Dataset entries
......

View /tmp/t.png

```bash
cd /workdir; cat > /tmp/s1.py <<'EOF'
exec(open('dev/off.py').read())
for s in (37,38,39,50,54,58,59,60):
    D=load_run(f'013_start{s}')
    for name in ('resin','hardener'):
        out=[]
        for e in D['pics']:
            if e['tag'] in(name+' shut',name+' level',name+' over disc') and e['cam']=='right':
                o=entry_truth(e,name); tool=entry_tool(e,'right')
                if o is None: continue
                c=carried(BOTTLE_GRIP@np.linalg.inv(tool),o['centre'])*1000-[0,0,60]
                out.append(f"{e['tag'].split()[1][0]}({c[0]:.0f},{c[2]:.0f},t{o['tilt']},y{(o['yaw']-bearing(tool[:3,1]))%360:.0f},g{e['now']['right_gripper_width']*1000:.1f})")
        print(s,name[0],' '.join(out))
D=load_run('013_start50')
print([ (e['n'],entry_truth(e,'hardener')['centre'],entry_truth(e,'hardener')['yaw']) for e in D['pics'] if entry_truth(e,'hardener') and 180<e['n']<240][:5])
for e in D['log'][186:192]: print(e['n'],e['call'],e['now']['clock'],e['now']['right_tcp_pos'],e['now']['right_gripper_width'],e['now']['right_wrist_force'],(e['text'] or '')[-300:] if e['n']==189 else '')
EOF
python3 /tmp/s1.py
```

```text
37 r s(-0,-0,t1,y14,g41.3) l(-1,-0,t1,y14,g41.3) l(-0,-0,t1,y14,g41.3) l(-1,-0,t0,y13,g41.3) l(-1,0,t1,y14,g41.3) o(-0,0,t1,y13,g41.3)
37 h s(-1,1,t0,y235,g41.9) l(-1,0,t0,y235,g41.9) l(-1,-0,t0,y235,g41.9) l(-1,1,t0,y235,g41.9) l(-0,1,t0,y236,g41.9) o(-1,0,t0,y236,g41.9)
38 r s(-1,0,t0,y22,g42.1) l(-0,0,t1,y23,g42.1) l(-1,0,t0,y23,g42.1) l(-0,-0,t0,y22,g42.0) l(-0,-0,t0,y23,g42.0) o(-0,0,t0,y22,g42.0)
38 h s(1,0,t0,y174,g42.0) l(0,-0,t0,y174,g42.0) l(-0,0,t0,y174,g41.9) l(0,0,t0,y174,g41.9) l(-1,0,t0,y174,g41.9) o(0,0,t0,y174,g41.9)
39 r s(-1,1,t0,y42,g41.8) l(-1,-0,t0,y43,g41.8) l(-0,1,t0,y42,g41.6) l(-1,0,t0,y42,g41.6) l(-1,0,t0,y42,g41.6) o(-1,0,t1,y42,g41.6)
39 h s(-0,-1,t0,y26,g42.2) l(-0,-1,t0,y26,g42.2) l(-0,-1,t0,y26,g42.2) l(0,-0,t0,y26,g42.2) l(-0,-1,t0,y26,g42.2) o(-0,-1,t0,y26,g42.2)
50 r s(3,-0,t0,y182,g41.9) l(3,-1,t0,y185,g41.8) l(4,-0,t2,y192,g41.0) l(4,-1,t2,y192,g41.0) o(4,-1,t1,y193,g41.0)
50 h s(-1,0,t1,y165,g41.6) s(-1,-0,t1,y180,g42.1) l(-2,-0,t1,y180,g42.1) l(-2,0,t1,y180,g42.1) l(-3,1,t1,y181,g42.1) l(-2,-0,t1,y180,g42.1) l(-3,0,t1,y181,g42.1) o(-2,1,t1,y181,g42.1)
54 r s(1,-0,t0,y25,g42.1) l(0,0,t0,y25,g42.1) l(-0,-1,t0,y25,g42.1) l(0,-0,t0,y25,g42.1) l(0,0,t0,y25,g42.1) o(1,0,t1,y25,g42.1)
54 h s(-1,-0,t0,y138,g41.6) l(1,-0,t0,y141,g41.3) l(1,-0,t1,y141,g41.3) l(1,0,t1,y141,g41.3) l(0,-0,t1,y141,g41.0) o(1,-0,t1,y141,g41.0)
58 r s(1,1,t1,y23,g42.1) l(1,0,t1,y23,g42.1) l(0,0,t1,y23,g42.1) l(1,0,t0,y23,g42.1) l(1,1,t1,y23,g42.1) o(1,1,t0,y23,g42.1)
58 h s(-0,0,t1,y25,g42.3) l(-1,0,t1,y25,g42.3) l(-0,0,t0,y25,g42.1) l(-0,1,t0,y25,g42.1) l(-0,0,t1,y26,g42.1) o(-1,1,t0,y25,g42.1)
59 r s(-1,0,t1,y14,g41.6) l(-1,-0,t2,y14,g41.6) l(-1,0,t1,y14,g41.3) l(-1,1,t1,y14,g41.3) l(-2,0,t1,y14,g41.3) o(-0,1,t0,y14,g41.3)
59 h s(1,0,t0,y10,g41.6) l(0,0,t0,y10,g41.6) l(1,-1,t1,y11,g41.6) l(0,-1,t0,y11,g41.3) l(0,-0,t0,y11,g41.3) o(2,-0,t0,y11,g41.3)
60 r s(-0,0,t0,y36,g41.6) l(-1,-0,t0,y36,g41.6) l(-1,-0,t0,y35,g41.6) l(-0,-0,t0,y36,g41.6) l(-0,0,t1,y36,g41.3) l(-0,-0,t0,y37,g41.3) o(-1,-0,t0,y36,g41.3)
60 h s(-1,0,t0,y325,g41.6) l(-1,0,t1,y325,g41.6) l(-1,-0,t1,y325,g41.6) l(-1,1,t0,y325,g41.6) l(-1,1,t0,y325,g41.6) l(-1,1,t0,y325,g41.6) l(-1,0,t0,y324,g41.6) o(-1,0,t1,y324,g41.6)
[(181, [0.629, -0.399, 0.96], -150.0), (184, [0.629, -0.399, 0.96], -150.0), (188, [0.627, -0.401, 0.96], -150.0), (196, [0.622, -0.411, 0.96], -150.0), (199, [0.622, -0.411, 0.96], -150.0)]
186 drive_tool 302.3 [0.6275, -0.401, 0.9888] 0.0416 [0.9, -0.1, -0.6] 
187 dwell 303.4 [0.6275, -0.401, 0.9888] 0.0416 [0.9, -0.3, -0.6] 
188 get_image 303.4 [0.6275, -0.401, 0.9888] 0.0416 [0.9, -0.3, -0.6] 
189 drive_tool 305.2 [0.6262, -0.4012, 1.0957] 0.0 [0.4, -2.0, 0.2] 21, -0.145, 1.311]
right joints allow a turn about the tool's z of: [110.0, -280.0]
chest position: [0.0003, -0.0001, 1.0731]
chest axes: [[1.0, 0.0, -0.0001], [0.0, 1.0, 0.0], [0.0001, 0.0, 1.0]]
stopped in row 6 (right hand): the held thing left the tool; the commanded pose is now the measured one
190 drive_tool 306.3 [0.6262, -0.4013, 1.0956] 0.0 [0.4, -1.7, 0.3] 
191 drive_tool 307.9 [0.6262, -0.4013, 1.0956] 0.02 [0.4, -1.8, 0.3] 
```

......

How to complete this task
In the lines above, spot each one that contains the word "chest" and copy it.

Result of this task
chest position: [0.0003, -0.0001, 1.0731]
chest axes: [[1.0, 0.0, -0.0001], [0.0, 1.0, 0.0], [0.0001, 0.0, 1.0]]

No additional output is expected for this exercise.